The problem stems mostly from the way research funding works, which promotes a competitive stance instead of a collaborative one; scientists try to publish to the highest impact factor journals possible and often hide important details so that other research groups do not publish any new findings before them. On the other hand, I'm not sure what a good solution to this problem would be but I hope someone comes up with one soon.


While this problem may be true of certain poor actors in some fields of science, I would argue that it's far more the exception than the rule.

My experience (in genomics / evolutionary genetics) was overwhelmingly positive, with huge amounts of collaboration all around. Scientists did try to publish at the highest-impact journal because they care about their career prospects, and there were often competitive labs racing to the finish line with a breakthrough publication.

But I never saw researchers withhold important details in order to accelerate their own publication or to hamper the efforts of others. By and large, I saw huge teams collaborating on large projects with a deep sense of purpose to move the field forward and improve understanding.

In fact research funding in genomics became so collaborative — with increasing portions of the research budget being put towards huge consortium-based projects — that smaller labs began criticizing funding agencies because their smaller projects weren't being funded. These projects are typically more competitive and higher risk, yielding potentially high-impact articles with a far smaller number of authors.
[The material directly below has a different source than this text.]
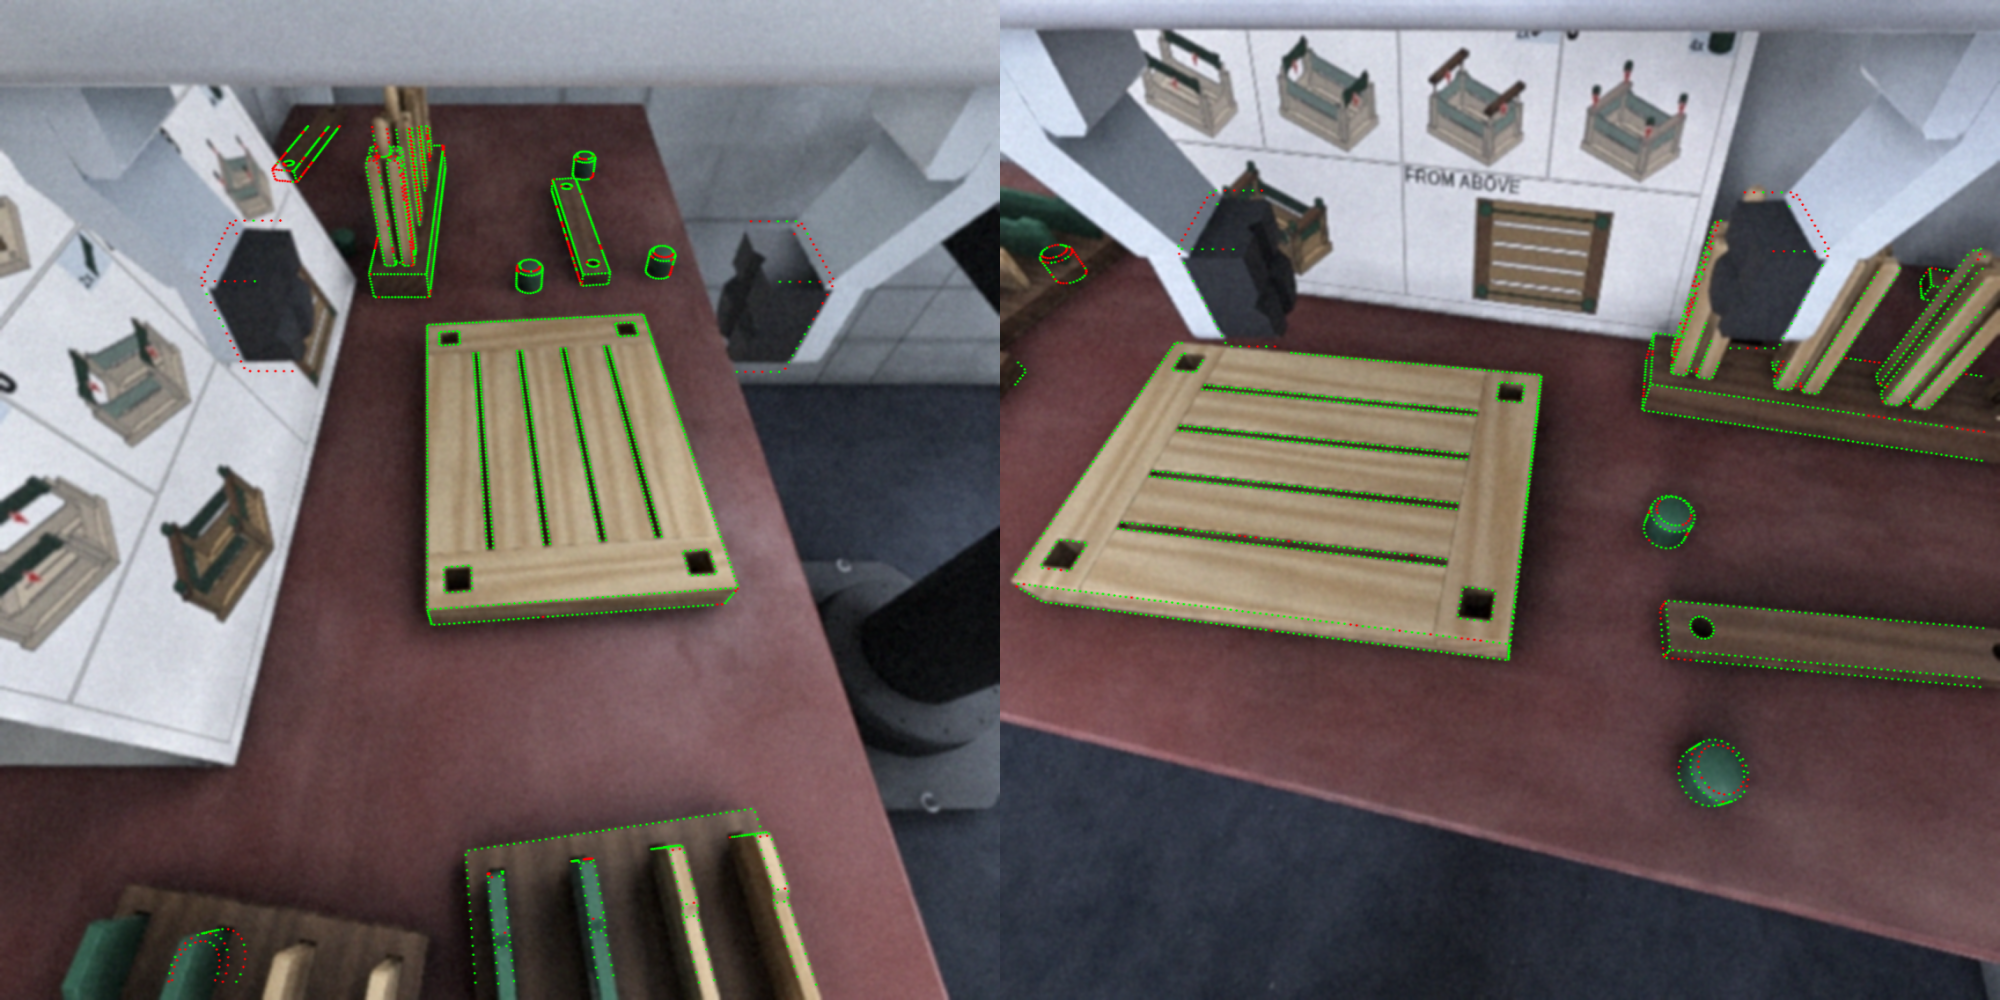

What's the answer in the end? As with many things, it's balance. Cooperation is great, but to a fault. Sometimes having small labs working in relative isolation, even competing against other small labs, can yield great innovation and progress. Other times you need a huge collaborative effort to do something big, expensive and important for the future of the field.


I think ego and the patent system take a big part of it. Imagine a country funding research related to cancer. The best outcome will be to cure it. It doesn't matter if you share some of your research and scientists from another country or group solve "the last mile".

The issue in this scenario is how the patent system currently works. Instead of giving the ownership to the scientists who make the breakthrough, the discovery must be shared between the different research groups.


Not sure how important is the role of a patent system here. In theoretical physics and astronomy, despite having no need for patenting, the problem still persists. I would say that the standard university publish-or-perish model seems to be the main obstacle in the road to open research.


Do you remember the name of the third astronaut aboard the Apollo 11, aside from Neil Amstrong and Buzz Aldrin? If no, then you can imagine why for somebody may matter who solves "the last mile". Not saying it's not a problem, just that oversimplifying is probably not the best approach.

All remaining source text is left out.